I definitely do not wish to be preachy either (man, it’s hard, when you’re in the mood to preach, everything‘s an opening–I am aware of what I did up there, thank you, let’s move on). One, nobody wants to be preached at—except, I suppose the people in church, but, maybe even there, really? They’re already converted: they don’t want to be preached at, just reassured. Preaching, kittens, is not how you change the world.

Two, who da’ fuq am I to tell you what to do?

Fortunately, the preachiness occurs primarily in the  morning pages and in drafts of posts I choose not to inflict on anyone else (except for that one, sorry, it slipped through).
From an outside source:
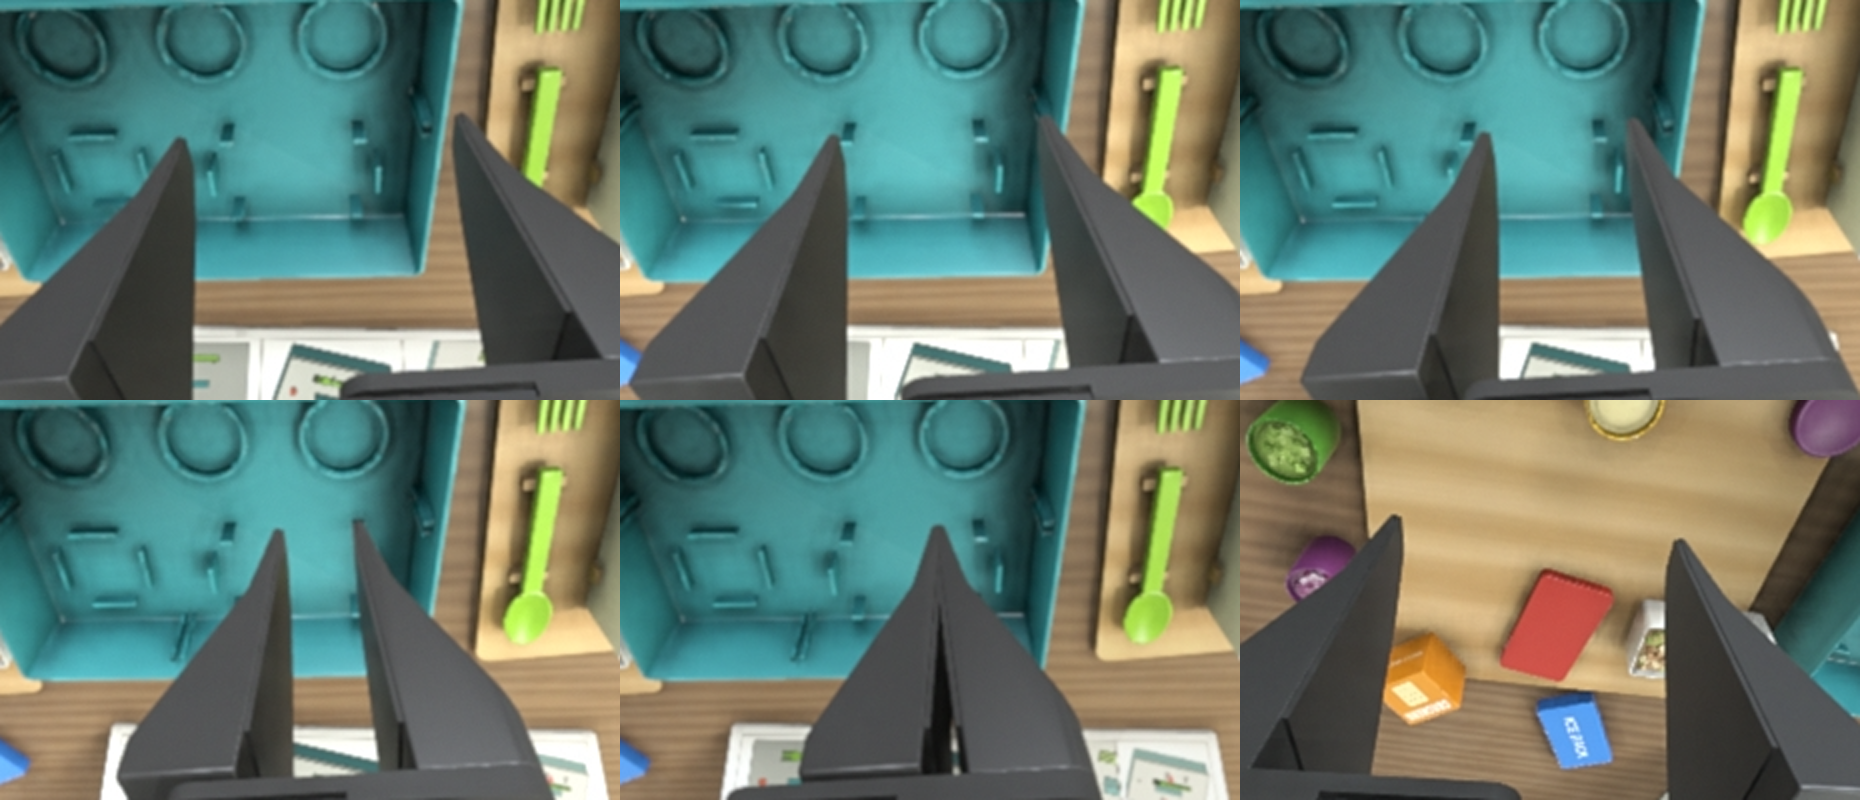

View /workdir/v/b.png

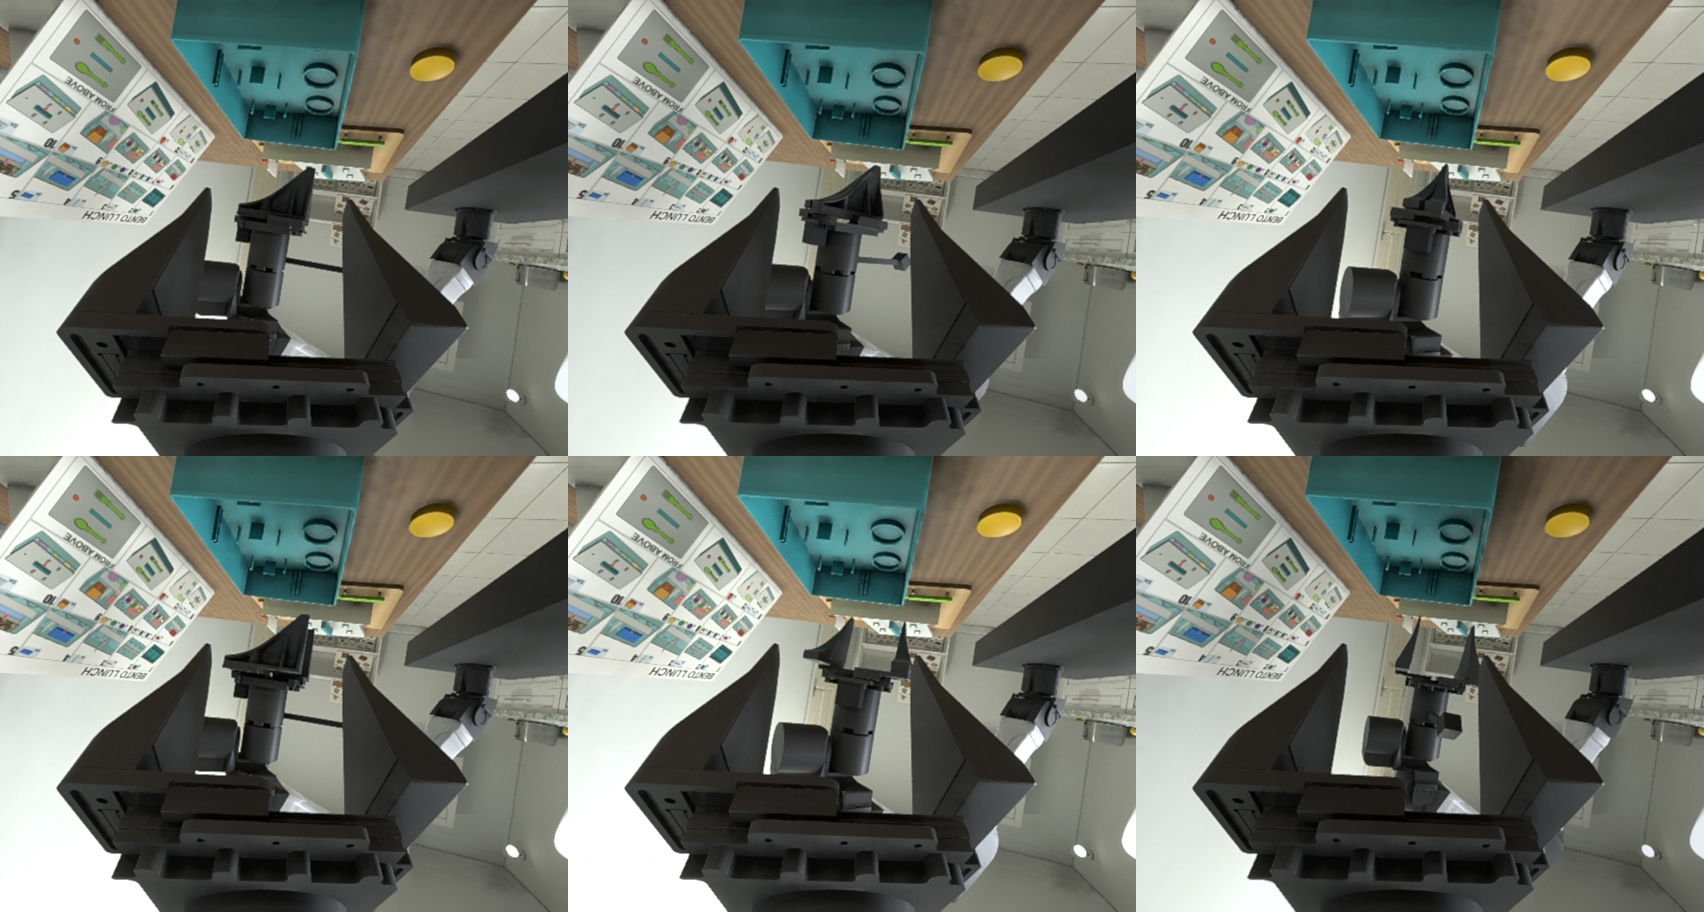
A moment of unintended self-reflection: if I’m preaching as a way of avoiding self-reflection, should I listen to what I am… Nah. I most definitely do not want to be preached at my myself.

iii

Today, I’m going to take the kids over to my parents for a pierogi-making marathon—assembly line might be a better metaphor—ok, it’s not a metaphor, it is a pierogi making assembly line.

I’m looking forward to it with an intensity that surprises me. Christmas is not the easiest time of year for me, but after last year?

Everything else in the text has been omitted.